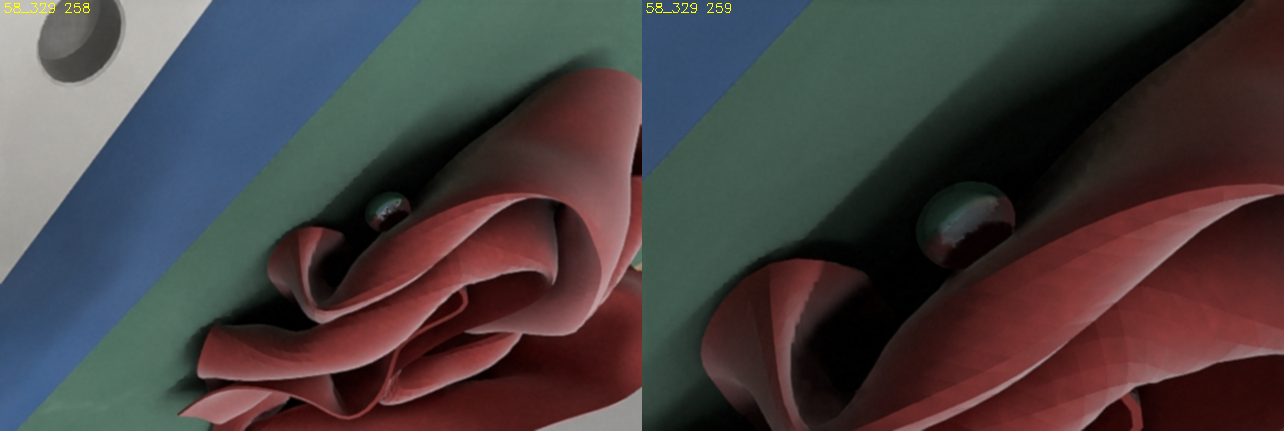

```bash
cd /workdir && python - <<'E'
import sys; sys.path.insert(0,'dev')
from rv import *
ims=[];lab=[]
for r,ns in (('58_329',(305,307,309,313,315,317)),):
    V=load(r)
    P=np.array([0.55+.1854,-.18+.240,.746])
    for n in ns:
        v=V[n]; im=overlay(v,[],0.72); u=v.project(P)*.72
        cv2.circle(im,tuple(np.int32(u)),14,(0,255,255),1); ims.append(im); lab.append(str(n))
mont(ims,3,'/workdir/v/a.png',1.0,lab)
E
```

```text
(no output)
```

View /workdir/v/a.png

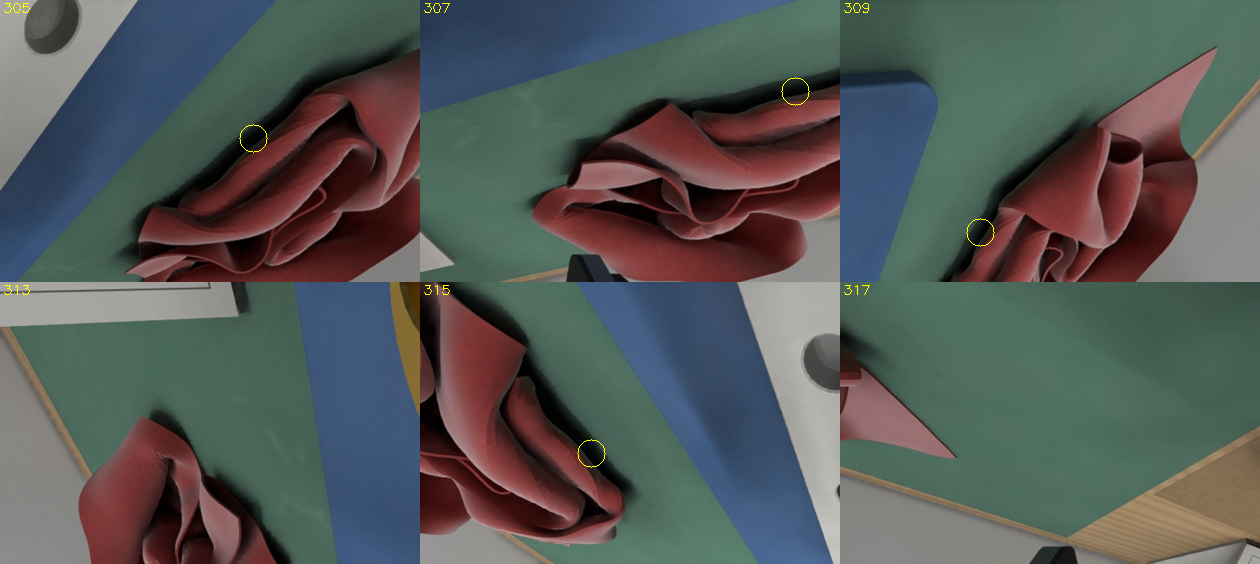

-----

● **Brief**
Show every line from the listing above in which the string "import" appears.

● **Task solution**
import sys; sys.path.insert(0,'dev')
from rv import *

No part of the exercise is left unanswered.